Vom Kirchturm aus

von Pfr. Alexander Bothe

Fastnacht

Ob in Lenzen oder Barenthin: Es gibt Karnevalsvereine in unserer Region, im protestantisch-nüchternen Brandenburg! Die Fünkchen tanzen, die Büttenrede wird gehalten, bis am Aschermittwoch alles vorbei ist.

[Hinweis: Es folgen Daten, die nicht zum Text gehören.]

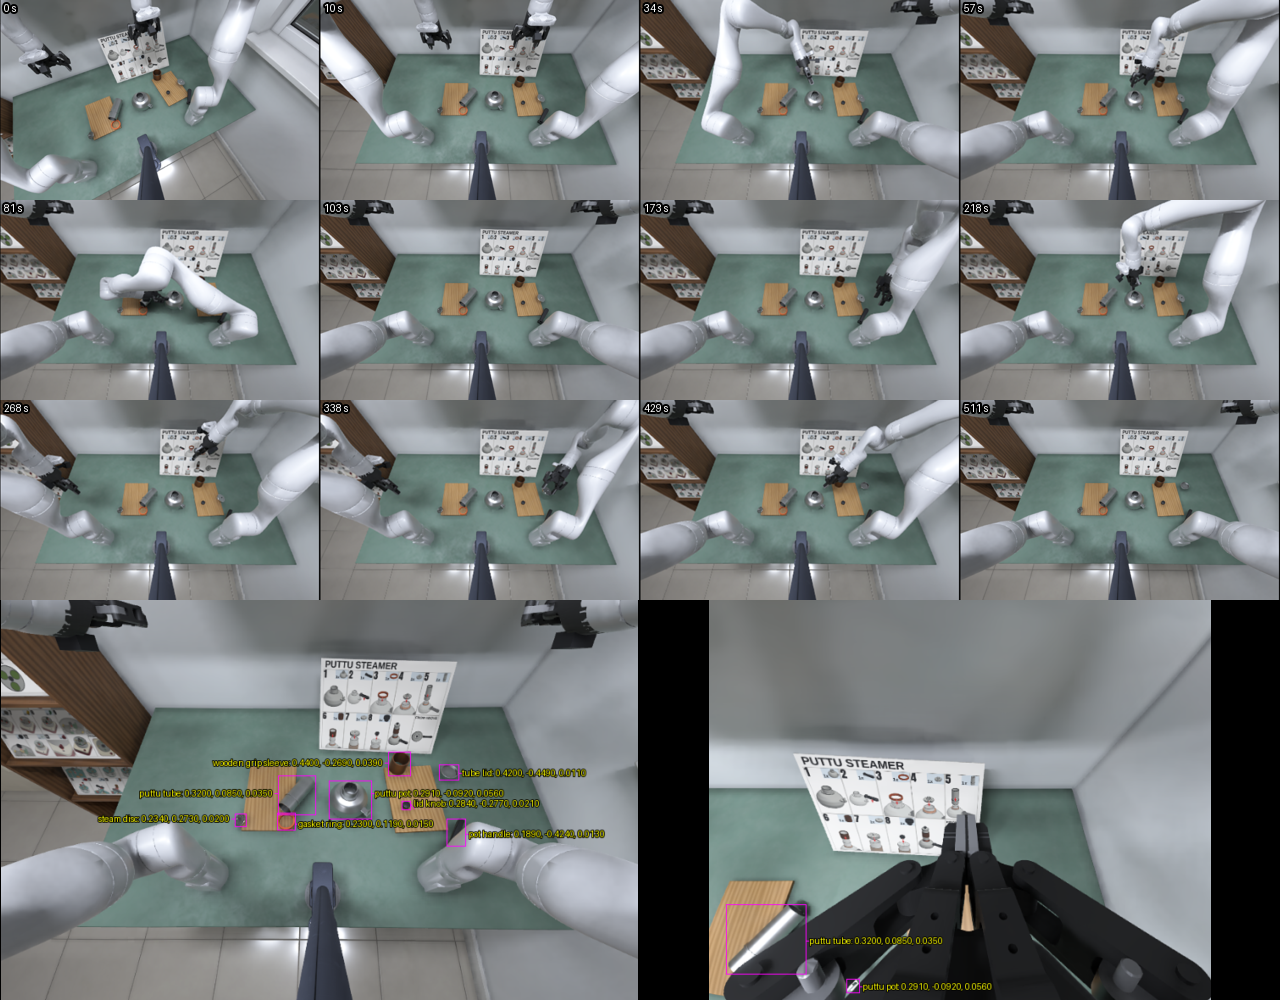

Fastnacht: Die Nacht, bevor die Fastenzeit beginnt. Damit haben wir norddeutschen Protestanten eigentlich genauso wenig am Hut wie mit ausgelassenem Karneval. Aber wenn es dennoch Karnevalsvereine gibt, gibt es vielleicht doch den ein oder anderen Prignitzer, für den die Fastenzeit etwas bedeutet? Sowieso ist Fasten ein Modebegriff: Junge Menschen schwören aufs „Intervallfasten“. Wer den Begriff „Fasten“ googelt, findet unter der Überschrift „Richtig fasten“ den Hinweis: „Fasten ist längst mehr als ein religiöses Ritual – heute fasten zum Beispiel viele ihrer Gesundheit zuliebe.“ Na, da können doch jetzt mal die Christenmenschen selbstbewusst aus der Deckung gehen und sagen: Machen wir schon lange!

Zugegeben: Vom streng durchgeführten katholischen Fasten grenzen wir Protestanten uns dann doch lieber ab. Ein Fasten, das die Kirche ihren Mitgliedern auferlegt, passt nicht zu dem, was Jesus über das Fasten gesagt hat. Wenn ihr fastet, dann soll es niemand mitbekommen, sagte Jesus. Denn Fasten ist nur sinnvoll, wenn es eine persönliche Herzensangelegenheit ist zwischen dir und deinem Gott. Wenn du fastest, um vor anderen als Held des Verzichts dazustehen, dann ist dein Lohn dahin. Das heißt im Umkehrschluss: Fasten kann eine sinnvolle Sache sein, wenn es eine ganz persönliche, freiwillige Entscheidung ist, die jeder nur für sich selbst treffen kann.

„7 Wochen ohne“ heißt seit vielen Jahren eine Kampagne in der evangelischen Kirche, die zu einer Zeit freiwilligen Verzichts einlädt. Worauf möchte ich sieben Wochen lang bis Ostern mal verzichten – um es hinterher wieder besonders wertzuschätzen? Oder um zu spüren, dass es auch ohne geht? An welcher Stelle „übe“ ich mal Verzicht? Ja, verzichten ist nicht so einfach, das braucht Übung, und es ist ein schönes Gefühl, wenn das Training anschlägt und es mir immer leichter fällt, zum Beispiel auf Süßigkeiten zu verzichten. Oder auf Alkohol. Oder auf Fleisch. Oder aufs Fernsehen. Oder worauf auch immer. Und wenn ich andere leckere Sachen oder Getränke entdecke. Oder wieder Zeit für ein gutes Buch habe. Oder Zeit für die Bibel und das Gebet.

Eine sinnvolle Übung ist der freiwillige vorübergehende Verzicht allemal, denn weniger zu verbrauchen ist auf unserem gebeutelten Planeten das Gebot der Stunde. Man könnte das ja mal probieren.

Dann ist Aschermittwoch gar nicht alles vorbei, sondern es beginnt eine Zeit, in der sich Neues einüben lässt.